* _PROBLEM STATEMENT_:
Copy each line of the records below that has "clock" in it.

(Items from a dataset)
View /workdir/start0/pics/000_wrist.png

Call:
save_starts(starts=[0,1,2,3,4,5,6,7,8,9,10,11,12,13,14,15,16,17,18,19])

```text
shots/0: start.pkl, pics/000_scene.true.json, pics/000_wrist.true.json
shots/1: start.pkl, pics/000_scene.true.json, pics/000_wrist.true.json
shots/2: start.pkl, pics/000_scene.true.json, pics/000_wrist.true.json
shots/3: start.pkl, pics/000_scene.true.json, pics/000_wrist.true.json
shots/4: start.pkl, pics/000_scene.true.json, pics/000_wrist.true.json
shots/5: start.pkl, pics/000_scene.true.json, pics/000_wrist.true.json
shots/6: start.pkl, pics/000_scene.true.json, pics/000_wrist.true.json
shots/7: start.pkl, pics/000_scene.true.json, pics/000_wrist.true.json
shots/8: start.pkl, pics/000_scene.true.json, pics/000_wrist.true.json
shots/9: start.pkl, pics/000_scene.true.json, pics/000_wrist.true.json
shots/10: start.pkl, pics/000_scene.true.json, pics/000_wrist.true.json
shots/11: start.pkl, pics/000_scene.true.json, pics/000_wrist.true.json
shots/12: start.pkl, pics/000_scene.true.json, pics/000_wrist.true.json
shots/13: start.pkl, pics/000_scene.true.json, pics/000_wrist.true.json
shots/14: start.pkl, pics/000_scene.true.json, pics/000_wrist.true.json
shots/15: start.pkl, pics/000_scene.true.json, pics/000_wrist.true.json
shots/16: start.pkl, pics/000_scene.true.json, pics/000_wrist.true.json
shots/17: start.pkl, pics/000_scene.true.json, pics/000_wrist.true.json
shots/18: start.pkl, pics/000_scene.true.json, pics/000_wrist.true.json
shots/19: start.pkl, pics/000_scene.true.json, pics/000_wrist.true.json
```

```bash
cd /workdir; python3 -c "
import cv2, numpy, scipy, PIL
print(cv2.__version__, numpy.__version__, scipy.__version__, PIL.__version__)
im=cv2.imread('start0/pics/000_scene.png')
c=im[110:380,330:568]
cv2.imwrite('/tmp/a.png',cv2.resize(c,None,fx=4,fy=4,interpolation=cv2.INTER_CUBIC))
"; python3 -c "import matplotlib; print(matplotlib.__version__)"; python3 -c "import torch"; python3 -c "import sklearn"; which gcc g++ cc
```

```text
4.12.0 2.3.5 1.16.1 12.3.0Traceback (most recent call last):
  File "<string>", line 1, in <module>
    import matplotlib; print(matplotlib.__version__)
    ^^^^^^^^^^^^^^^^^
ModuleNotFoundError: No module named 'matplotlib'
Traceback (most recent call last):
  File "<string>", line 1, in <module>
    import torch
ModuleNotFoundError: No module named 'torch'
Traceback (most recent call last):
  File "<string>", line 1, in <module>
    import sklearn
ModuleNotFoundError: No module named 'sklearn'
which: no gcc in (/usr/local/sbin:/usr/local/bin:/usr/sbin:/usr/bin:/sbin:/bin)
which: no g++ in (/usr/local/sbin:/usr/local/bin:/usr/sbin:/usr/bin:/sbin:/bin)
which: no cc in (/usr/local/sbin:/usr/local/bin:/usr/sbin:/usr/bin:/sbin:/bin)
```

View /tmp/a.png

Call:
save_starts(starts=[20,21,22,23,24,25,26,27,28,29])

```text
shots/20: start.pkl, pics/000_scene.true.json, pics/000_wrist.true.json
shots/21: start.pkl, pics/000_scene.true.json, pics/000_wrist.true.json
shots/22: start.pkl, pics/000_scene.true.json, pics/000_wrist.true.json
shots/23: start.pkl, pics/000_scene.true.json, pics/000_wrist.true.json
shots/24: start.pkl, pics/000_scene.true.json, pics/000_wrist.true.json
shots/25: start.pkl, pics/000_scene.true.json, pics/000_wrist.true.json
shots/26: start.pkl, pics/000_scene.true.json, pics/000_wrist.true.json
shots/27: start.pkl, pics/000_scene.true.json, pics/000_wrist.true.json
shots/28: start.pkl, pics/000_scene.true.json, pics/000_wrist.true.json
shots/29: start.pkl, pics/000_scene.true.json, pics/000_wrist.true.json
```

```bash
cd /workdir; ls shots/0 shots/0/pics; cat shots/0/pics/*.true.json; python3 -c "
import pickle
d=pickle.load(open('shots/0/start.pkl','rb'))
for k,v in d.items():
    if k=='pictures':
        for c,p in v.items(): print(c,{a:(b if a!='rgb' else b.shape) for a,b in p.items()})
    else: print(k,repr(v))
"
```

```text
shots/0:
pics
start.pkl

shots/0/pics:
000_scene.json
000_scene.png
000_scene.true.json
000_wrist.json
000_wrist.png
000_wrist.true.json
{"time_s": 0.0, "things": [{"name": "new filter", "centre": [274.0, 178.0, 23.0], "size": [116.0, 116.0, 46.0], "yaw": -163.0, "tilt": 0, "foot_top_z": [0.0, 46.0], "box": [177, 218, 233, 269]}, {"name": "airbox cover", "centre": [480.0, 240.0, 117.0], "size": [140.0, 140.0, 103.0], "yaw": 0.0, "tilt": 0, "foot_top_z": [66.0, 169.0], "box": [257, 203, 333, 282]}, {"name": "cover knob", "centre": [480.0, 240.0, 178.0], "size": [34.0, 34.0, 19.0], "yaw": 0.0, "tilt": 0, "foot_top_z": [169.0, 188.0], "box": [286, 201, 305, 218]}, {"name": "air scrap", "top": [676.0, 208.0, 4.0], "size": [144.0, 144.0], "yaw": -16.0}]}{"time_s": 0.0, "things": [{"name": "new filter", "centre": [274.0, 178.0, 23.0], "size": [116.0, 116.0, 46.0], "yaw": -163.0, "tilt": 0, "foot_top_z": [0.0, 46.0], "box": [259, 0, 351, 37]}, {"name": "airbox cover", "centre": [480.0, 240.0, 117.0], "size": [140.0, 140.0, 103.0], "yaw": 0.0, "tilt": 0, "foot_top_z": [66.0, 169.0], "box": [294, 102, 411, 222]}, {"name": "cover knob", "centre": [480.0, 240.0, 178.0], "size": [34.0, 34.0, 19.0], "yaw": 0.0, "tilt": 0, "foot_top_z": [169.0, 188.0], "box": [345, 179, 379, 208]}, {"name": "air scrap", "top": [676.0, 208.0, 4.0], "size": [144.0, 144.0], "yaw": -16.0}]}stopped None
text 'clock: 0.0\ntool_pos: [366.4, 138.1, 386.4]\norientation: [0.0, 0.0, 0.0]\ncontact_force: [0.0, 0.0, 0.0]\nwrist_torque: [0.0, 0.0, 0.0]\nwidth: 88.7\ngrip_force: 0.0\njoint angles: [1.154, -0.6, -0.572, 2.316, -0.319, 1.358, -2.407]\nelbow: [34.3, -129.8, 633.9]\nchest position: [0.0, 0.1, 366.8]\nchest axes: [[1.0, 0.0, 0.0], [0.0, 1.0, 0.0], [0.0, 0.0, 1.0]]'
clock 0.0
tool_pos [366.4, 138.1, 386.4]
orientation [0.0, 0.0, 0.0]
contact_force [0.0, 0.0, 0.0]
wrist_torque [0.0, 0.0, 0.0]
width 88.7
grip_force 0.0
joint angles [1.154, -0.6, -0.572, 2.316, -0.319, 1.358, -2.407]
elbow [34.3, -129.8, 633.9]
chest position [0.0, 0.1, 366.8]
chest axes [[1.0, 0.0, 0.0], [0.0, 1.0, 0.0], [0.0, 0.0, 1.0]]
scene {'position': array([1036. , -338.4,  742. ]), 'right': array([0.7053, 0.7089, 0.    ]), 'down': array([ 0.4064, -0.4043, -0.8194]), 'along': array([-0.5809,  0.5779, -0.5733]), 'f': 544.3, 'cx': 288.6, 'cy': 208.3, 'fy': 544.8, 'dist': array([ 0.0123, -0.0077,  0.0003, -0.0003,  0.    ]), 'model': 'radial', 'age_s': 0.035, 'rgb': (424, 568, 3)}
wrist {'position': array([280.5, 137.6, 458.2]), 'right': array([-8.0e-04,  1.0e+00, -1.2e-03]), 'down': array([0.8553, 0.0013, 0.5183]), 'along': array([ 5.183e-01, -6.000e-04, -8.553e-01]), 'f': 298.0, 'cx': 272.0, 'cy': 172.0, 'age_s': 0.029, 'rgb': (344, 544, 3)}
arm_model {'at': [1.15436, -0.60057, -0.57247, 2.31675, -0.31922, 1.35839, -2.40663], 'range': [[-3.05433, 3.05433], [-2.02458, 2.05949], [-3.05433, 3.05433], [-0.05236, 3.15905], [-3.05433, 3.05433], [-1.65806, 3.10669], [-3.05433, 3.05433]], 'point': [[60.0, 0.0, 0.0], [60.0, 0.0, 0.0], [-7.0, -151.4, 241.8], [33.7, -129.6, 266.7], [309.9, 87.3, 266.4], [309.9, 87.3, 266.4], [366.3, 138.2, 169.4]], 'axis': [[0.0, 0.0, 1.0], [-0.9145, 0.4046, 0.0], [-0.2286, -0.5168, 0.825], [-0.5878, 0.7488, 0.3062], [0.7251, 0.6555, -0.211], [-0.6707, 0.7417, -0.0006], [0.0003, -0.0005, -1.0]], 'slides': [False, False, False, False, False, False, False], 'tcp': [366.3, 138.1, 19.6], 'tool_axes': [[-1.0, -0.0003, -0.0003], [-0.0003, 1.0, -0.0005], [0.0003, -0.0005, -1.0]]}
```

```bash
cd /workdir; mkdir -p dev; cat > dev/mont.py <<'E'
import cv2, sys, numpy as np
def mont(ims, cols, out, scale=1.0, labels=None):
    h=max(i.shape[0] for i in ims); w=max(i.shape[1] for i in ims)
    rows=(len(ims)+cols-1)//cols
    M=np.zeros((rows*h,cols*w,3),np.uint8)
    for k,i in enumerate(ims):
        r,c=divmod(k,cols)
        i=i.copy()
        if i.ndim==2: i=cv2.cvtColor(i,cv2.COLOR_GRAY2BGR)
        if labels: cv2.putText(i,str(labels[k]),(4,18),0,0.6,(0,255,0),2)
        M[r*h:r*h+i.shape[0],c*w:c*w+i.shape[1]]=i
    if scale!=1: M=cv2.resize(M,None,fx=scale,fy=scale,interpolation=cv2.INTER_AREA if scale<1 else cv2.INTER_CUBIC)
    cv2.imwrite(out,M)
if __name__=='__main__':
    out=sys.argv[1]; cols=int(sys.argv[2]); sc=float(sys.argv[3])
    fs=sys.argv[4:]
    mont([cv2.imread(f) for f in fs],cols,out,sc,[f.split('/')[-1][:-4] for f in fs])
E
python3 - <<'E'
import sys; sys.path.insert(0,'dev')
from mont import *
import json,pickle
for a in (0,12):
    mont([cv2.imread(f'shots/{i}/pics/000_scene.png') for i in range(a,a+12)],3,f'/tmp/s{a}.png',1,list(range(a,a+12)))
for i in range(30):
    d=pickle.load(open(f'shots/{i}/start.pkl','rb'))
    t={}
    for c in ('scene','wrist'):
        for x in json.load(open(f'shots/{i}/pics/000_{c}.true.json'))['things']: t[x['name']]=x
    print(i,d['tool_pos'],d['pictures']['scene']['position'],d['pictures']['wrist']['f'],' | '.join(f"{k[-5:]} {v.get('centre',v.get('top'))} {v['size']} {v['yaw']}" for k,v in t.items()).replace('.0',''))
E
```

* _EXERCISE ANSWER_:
text 'clock: 0.0\ntool_pos: [366.4, 138.1, 386.4]\norientation: [0.0, 0.0, 0.0]\ncontact_force: [0.0, 0.0, 0.0]\nwrist_torque: [0.0, 0.0, 0.0]\nwidth: 88.7\ngrip_force: 0.0\njoint angles: [1.154, -0.6, -0.572, 2.316, -0.319, 1.358, -2.407]\nelbow: [34.3, -129.8, 633.9]\nchest position: [0.0, 0.1, 366.8]\nchest axes: [[1.0, 0.0, 0.0], [0.0, 1.0, 0.0], [0.0, 0.0, 1.0]]'
clock 0.0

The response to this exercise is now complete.